Nigeria e migrazioni
La Nigeria è diventata un Paese prioritario per Italia e Unione europea in termini di cooperazione internazionale perché tra i principali Paesi d’origine dei migranti arrivati sulle coste italiane a partire dal 2015. L’Unione europea ha in corso al momento otto progetti finanziati attraverso il Trust fund. Il fondo di emergenza è stato concepito nel 2015 per contrastare le cause dell’emigrazione africana. Difficile però impattare sulle cause della disparità sociale in Nigeria, che è alimentata soprattutto da cause interne. Tra le caratteristiche dell’emigrazione nigeriana c’è la presenza di tante donne vittime di organizzazioni transnazionali dedite alla tratta.
Si è approfondita così anche la disparità sociale: quasi sette abitanti di Lagos su dieci vivono in comunità informali, simili a baraccopoli. La sperequazione tra ricchi e poveri è stata alimentata da una classe dirigente corrotta e da un contesto internazionale che ha accettato di pagare mazzette pur di continuare a lavorare in Nigeria.
Solo tra il 1965 e il 2005 Oxfam International stima che siano stati portati via dal Tesoro nigeriano almeno 20mila miliardi di dollari, denaro finito in casseforti offshore gestite da imprenditori compiacenti. Sono loro i protagonisti delle storie di questa serie d’inchiesta. Il furto di risorse pubbliche, tra le cause principali della cronica ineguaglianza che affligge la società nigeriana, non si è peraltro interrotto nei 15 anni di cui le statistiche non tengono conto.

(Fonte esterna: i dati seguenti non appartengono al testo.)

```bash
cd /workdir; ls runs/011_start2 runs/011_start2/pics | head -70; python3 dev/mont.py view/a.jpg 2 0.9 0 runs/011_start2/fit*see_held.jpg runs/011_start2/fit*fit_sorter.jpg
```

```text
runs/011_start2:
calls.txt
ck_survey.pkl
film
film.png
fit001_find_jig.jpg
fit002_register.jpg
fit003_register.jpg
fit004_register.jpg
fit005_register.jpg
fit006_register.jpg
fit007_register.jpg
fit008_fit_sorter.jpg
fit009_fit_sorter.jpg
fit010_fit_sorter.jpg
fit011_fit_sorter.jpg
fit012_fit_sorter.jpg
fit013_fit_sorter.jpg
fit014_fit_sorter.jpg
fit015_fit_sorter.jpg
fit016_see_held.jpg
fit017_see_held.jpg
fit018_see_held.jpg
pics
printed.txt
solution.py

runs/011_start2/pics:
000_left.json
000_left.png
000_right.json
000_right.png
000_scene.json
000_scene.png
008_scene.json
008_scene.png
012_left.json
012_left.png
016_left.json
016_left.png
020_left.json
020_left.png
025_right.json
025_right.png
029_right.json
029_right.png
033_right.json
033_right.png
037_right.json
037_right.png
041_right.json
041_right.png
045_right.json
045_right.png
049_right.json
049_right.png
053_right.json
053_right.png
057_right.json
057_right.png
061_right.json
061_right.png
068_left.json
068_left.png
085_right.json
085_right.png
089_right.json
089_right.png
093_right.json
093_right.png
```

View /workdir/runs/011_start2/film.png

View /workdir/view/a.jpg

L’ultimo clamoroso caso di presunta corruzione internazionale riguarda il blocco petrolifero Opl 245, che sarebbe stato attribuito a Eni e Shell dopo il pagamento di una tangente da 1,1 miliardi di dollari. Secondo il centro di ricerche Resources for Development Consulting il sistema fiscale adottato per rendere «conveniente» la suddivisione della tangente avrebbe privato il fisco nigeriano di circa 6 miliardi di tasse. Due anni di spesa pubblica.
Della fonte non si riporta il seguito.